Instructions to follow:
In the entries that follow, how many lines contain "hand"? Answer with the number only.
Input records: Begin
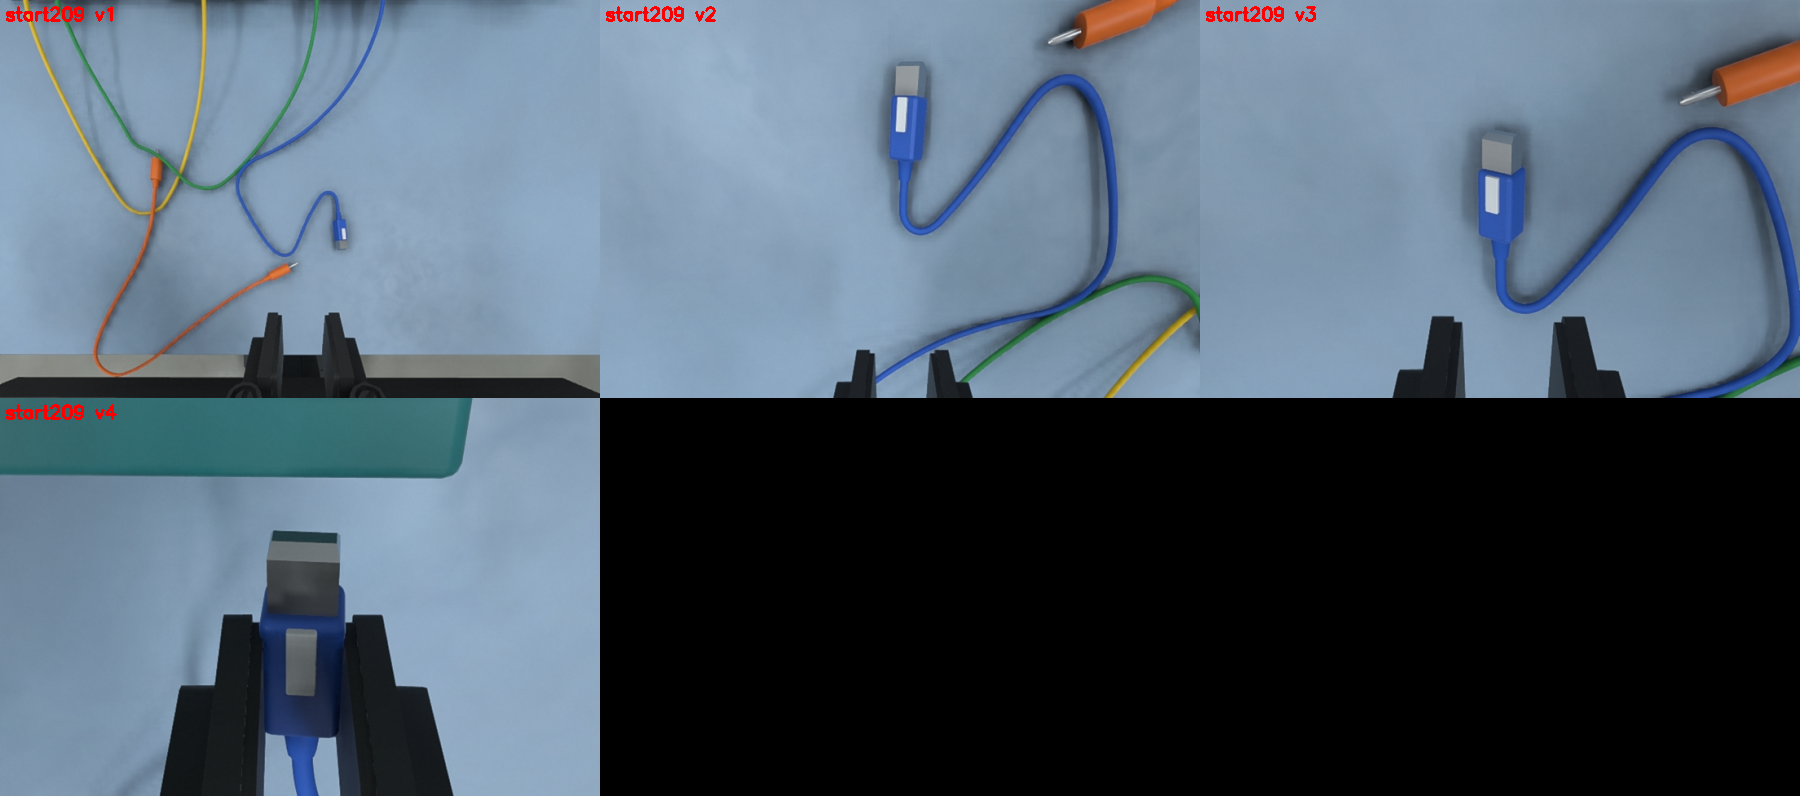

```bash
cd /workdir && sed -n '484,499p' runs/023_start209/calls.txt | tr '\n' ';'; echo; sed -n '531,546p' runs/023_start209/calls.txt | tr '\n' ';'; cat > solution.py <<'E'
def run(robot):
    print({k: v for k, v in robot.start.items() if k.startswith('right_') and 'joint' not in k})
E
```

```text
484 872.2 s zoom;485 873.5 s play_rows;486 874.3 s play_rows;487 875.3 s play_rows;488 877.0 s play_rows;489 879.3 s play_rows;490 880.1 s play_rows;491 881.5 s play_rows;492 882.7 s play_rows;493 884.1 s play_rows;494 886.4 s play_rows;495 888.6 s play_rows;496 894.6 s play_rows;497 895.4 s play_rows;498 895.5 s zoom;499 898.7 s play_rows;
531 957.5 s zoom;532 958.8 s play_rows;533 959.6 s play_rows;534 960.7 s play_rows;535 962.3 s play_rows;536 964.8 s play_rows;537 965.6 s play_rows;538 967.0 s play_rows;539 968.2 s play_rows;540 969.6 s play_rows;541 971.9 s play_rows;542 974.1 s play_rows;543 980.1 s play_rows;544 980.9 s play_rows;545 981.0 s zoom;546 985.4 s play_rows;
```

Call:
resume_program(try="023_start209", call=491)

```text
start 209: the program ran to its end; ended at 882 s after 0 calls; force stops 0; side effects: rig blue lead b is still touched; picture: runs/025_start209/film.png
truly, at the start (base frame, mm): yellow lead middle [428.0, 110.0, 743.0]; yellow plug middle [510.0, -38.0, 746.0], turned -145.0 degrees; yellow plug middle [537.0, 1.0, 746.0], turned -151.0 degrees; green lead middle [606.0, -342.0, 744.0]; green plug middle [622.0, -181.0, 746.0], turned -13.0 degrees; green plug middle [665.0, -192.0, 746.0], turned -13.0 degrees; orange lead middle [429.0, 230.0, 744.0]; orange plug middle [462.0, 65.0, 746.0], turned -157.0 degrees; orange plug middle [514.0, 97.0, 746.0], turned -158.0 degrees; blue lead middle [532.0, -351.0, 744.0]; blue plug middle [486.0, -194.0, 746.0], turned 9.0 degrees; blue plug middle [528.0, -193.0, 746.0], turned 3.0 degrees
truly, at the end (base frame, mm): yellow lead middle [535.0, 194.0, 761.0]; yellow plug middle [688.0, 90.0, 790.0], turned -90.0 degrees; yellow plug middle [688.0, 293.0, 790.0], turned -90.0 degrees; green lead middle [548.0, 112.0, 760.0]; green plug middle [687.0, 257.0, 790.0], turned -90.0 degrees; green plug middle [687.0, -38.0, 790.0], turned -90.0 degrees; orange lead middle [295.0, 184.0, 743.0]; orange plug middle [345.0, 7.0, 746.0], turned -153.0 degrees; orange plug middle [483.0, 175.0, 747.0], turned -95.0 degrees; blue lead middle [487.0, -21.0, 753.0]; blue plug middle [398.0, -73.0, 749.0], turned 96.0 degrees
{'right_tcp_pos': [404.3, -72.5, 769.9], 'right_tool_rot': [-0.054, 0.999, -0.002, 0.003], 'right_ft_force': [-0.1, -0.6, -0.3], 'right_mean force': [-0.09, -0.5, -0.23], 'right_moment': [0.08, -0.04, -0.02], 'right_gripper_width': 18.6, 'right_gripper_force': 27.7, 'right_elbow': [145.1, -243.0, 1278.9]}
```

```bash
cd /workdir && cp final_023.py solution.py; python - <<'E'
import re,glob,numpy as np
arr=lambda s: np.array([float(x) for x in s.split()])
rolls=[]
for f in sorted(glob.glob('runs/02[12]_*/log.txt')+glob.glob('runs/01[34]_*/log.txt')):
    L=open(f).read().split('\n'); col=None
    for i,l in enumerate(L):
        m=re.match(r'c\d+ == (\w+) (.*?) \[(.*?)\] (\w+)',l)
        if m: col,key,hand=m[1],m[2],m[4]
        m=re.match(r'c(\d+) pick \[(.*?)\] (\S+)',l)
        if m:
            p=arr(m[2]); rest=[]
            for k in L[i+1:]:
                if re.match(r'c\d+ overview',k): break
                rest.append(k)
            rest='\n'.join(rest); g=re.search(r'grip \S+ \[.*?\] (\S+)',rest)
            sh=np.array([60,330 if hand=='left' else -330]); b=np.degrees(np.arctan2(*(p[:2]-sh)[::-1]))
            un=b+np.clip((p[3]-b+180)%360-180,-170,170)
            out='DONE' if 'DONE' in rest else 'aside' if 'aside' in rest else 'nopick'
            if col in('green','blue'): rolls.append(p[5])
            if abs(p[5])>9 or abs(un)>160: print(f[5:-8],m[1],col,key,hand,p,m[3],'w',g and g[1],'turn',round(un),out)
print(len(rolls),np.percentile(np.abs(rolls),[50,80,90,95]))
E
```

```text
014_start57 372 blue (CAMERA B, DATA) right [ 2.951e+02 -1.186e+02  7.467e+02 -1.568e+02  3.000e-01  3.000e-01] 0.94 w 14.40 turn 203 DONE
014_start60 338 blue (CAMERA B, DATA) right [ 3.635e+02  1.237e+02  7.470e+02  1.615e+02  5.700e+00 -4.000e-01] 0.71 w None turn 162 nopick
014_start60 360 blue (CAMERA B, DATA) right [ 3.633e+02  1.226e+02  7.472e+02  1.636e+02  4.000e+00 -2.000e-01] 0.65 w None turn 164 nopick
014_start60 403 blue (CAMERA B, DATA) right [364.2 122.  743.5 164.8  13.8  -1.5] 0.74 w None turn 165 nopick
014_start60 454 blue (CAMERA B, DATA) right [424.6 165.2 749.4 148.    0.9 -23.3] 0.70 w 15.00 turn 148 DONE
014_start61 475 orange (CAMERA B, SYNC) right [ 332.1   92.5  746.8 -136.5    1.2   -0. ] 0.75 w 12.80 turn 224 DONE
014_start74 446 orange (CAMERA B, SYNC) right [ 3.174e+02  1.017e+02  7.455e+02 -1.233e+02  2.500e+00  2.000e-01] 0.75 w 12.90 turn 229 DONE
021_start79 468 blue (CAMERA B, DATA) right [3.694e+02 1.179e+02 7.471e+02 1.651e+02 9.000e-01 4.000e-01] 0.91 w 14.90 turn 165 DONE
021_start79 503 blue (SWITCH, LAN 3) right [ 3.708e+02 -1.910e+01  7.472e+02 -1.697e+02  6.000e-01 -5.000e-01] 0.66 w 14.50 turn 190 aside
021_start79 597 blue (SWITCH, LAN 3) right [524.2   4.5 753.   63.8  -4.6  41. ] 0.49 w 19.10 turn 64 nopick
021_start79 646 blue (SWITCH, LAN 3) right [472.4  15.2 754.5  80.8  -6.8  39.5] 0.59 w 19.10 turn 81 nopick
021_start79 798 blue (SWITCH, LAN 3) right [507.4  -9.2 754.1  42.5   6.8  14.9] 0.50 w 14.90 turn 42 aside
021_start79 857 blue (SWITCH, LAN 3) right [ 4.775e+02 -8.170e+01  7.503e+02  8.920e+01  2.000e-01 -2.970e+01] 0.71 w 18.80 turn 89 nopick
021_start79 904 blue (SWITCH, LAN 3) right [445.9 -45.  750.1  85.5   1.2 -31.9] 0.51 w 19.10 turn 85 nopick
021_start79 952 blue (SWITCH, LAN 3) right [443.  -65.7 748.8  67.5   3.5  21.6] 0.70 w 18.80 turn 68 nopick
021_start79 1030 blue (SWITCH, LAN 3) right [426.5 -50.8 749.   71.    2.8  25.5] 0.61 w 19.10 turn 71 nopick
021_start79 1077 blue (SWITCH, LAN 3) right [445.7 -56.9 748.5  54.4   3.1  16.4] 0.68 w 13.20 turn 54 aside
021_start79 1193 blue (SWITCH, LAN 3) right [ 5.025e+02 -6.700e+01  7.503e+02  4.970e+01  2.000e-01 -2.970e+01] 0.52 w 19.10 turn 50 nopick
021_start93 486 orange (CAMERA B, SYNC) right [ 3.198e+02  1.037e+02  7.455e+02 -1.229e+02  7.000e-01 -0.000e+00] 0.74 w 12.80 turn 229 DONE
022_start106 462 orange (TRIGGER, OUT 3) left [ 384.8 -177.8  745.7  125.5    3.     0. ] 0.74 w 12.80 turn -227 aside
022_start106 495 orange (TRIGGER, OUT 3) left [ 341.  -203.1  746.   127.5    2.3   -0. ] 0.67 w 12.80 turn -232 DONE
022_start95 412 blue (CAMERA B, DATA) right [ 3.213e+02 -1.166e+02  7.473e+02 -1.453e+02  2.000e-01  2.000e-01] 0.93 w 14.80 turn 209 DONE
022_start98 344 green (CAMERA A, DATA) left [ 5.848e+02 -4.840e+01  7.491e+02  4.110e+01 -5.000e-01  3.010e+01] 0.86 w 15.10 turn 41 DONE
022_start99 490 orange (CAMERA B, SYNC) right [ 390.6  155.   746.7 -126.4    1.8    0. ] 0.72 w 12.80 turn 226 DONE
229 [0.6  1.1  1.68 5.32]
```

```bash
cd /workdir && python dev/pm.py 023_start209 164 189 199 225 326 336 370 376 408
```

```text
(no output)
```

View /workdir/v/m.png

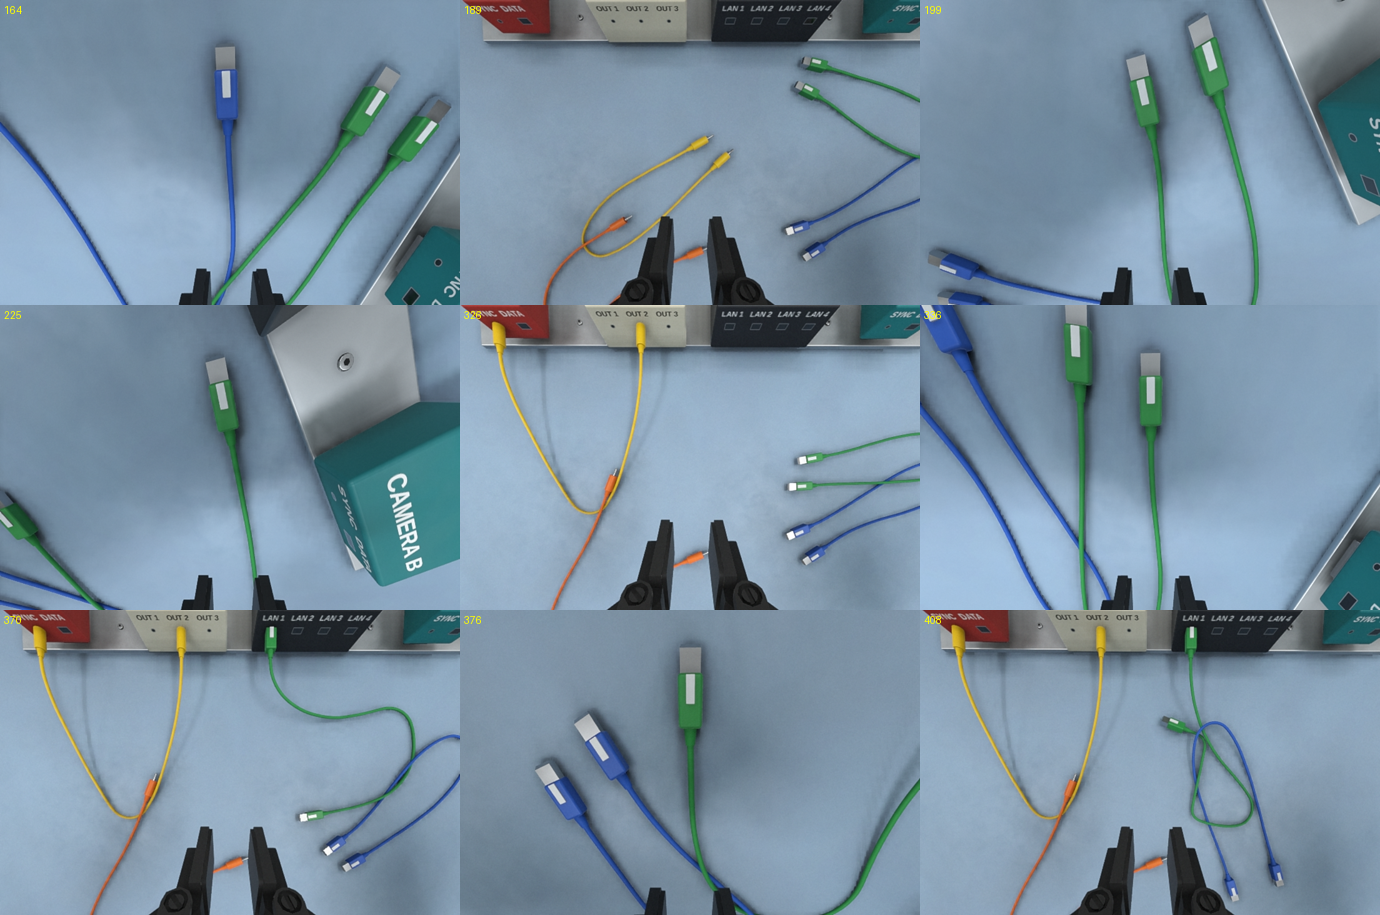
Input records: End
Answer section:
3